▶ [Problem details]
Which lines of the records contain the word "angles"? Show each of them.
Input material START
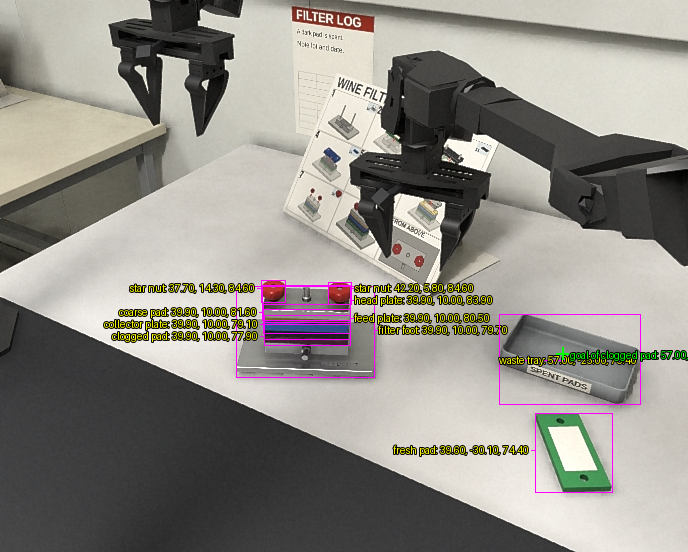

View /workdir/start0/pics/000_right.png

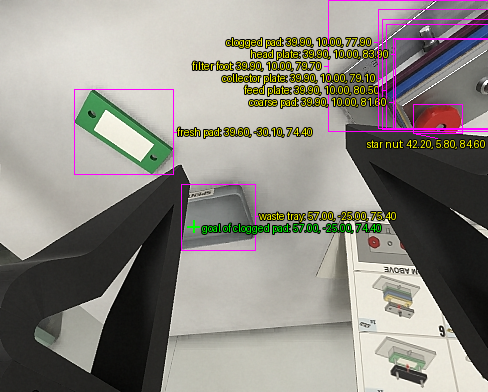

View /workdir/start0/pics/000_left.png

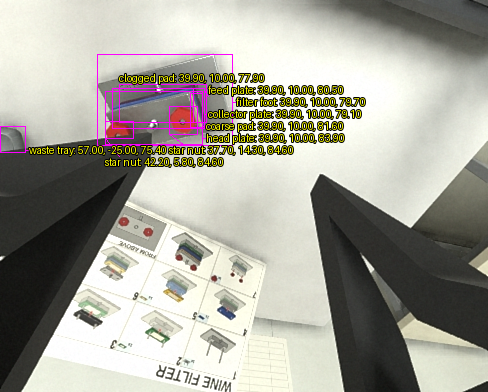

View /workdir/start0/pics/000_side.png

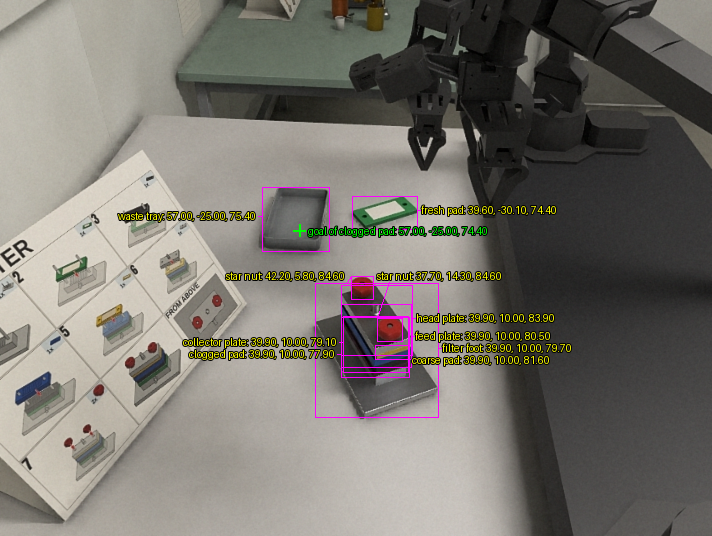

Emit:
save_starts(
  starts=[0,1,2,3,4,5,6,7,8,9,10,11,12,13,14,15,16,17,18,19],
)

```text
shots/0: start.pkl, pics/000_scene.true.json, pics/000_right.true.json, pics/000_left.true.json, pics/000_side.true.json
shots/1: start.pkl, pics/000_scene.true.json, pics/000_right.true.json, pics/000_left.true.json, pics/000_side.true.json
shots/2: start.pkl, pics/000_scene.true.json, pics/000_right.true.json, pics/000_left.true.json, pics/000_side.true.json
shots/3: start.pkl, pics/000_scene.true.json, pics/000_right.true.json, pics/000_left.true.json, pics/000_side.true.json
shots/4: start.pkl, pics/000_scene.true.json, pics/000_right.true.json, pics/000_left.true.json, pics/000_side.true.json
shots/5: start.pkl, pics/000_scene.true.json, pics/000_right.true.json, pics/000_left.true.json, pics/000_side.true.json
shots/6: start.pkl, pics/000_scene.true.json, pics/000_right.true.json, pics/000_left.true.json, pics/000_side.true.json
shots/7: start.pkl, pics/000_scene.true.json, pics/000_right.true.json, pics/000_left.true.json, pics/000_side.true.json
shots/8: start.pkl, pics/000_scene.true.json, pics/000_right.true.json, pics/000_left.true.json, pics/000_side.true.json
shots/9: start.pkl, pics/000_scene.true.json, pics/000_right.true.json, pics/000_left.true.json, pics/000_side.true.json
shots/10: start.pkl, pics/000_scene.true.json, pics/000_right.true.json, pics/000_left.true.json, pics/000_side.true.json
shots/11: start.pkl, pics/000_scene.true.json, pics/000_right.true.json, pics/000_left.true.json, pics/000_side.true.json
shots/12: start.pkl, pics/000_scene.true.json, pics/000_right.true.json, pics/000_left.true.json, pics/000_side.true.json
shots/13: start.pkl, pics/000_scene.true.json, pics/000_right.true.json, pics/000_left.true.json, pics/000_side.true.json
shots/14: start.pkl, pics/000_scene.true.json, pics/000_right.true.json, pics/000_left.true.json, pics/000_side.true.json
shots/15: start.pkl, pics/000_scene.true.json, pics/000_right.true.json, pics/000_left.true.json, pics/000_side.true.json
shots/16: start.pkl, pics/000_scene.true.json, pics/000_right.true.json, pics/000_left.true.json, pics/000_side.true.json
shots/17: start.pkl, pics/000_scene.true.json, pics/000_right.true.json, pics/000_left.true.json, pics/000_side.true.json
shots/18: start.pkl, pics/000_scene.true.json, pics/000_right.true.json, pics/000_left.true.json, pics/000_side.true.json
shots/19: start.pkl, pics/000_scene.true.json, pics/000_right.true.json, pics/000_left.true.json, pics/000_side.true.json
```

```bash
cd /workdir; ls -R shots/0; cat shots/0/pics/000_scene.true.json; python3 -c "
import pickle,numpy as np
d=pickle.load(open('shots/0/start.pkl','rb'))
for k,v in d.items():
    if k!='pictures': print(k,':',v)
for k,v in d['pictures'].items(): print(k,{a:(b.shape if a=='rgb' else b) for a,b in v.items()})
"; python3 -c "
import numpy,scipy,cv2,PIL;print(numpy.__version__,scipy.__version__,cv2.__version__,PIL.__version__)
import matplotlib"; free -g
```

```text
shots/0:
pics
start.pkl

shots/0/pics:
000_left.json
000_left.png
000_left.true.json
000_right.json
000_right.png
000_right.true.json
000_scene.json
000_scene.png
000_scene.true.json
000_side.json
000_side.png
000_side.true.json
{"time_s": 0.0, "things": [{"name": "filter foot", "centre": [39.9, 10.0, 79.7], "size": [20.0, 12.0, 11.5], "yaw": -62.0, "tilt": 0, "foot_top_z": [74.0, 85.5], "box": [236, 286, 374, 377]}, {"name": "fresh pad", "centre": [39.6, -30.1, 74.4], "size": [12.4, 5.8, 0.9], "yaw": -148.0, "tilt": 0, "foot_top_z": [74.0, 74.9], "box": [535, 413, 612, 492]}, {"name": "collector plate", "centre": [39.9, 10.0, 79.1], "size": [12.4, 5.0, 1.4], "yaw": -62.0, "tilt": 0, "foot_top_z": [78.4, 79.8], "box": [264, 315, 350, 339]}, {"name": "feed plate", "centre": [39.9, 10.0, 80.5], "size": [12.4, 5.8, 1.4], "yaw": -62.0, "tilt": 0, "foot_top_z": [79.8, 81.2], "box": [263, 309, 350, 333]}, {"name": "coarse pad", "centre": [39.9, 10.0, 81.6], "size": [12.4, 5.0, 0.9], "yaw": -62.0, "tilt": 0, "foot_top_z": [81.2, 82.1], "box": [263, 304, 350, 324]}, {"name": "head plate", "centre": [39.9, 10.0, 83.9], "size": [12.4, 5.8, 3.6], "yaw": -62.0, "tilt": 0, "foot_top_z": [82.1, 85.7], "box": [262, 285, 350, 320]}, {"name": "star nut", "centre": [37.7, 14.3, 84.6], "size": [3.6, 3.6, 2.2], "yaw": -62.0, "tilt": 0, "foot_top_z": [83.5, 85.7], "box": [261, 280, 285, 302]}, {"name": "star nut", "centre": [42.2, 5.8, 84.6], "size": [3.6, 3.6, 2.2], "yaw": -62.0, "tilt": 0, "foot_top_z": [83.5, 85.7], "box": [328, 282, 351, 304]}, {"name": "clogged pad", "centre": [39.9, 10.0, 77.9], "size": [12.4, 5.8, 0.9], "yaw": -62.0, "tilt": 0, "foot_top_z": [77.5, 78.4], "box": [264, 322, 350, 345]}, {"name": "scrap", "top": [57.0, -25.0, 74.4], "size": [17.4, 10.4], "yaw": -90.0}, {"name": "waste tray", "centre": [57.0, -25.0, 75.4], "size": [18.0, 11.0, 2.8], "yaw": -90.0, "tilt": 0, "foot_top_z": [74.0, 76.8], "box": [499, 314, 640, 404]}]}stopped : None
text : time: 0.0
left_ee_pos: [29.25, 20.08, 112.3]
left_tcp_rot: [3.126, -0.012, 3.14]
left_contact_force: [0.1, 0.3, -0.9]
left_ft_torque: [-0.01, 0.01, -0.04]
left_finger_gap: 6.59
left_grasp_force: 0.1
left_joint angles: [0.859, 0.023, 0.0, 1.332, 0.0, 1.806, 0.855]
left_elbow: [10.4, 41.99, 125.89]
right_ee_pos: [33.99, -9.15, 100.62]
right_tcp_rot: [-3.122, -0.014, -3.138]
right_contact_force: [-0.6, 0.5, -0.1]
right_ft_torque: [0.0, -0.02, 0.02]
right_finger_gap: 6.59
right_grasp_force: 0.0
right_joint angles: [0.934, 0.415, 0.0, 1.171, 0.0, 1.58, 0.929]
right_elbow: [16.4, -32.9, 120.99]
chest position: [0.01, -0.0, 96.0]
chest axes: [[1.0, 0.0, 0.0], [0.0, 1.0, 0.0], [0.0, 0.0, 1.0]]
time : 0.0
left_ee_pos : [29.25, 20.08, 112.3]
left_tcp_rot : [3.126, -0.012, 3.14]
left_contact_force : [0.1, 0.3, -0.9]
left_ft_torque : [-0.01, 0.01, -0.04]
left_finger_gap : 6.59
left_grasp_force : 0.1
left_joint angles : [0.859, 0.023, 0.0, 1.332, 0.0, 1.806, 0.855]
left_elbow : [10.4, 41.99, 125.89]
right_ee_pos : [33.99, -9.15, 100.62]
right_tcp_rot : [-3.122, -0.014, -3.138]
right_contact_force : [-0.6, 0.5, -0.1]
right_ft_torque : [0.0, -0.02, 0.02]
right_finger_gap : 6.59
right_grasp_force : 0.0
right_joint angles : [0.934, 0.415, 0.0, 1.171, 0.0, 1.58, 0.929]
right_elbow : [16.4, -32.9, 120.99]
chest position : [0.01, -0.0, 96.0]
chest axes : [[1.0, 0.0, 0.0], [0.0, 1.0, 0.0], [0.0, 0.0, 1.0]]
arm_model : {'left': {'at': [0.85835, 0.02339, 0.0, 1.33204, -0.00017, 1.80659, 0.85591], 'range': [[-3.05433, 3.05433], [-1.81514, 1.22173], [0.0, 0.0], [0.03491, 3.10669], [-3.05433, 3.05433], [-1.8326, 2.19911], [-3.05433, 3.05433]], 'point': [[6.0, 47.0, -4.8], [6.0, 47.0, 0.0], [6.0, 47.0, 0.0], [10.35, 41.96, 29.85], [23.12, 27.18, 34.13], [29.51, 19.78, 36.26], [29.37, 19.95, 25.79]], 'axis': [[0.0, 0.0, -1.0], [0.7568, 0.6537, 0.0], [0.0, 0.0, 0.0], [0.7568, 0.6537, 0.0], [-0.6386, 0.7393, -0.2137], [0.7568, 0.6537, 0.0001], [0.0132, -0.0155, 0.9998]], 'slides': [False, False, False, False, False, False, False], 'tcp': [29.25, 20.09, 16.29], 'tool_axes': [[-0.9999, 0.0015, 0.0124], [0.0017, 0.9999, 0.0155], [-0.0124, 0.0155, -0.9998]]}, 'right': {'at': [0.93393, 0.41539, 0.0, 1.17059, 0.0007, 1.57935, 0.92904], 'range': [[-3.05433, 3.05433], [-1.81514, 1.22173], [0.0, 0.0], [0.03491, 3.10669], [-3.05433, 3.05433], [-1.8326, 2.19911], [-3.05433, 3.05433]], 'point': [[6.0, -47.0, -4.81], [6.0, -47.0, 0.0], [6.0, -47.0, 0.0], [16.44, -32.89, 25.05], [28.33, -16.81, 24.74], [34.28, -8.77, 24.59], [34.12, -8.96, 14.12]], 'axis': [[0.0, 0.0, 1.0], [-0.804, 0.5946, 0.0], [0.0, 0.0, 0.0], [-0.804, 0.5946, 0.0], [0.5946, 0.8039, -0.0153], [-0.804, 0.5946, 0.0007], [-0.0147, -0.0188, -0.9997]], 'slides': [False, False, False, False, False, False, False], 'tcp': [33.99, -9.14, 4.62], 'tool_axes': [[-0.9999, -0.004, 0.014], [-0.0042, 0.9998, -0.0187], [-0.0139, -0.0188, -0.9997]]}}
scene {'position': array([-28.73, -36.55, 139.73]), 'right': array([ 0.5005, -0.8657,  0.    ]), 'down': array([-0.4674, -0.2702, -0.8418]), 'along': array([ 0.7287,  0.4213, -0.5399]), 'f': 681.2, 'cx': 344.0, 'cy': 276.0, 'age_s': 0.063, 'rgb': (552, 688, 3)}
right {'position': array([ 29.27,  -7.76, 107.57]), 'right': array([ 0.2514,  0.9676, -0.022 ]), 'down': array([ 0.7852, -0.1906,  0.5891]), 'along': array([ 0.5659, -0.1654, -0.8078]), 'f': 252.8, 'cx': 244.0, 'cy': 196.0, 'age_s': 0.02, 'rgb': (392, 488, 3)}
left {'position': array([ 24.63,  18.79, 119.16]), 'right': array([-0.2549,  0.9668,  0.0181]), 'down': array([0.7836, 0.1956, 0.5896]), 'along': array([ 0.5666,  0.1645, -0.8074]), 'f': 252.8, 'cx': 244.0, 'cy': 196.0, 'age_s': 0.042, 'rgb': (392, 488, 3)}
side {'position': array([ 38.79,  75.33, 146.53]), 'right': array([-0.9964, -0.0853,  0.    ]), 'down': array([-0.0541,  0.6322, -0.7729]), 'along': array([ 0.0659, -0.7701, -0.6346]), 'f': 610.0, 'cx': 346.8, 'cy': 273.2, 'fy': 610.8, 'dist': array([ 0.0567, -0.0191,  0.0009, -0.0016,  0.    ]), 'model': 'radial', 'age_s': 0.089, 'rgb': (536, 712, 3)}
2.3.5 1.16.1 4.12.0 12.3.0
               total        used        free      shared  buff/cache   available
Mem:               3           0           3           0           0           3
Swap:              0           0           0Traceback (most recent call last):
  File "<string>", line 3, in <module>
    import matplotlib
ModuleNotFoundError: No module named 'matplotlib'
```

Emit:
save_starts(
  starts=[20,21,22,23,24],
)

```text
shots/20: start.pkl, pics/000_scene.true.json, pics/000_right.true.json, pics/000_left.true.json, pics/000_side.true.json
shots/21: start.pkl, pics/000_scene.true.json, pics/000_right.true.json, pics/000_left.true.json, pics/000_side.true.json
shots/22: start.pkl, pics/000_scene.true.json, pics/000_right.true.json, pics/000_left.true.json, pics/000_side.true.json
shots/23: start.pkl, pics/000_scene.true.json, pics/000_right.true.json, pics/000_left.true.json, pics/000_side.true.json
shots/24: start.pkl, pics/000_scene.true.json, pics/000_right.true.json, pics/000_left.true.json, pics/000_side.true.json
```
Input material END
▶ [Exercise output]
left_joint angles: [0.859, 0.023, 0.0, 1.332, 0.0, 1.806, 0.855]
right_joint angles: [0.934, 0.415, 0.0, 1.171, 0.0, 1.58, 0.929]
left_joint angles : [0.859, 0.023, 0.0, 1.332, 0.0, 1.806, 0.855]
right_joint angles : [0.934, 0.415, 0.0, 1.171, 0.0, 1.58, 0.929]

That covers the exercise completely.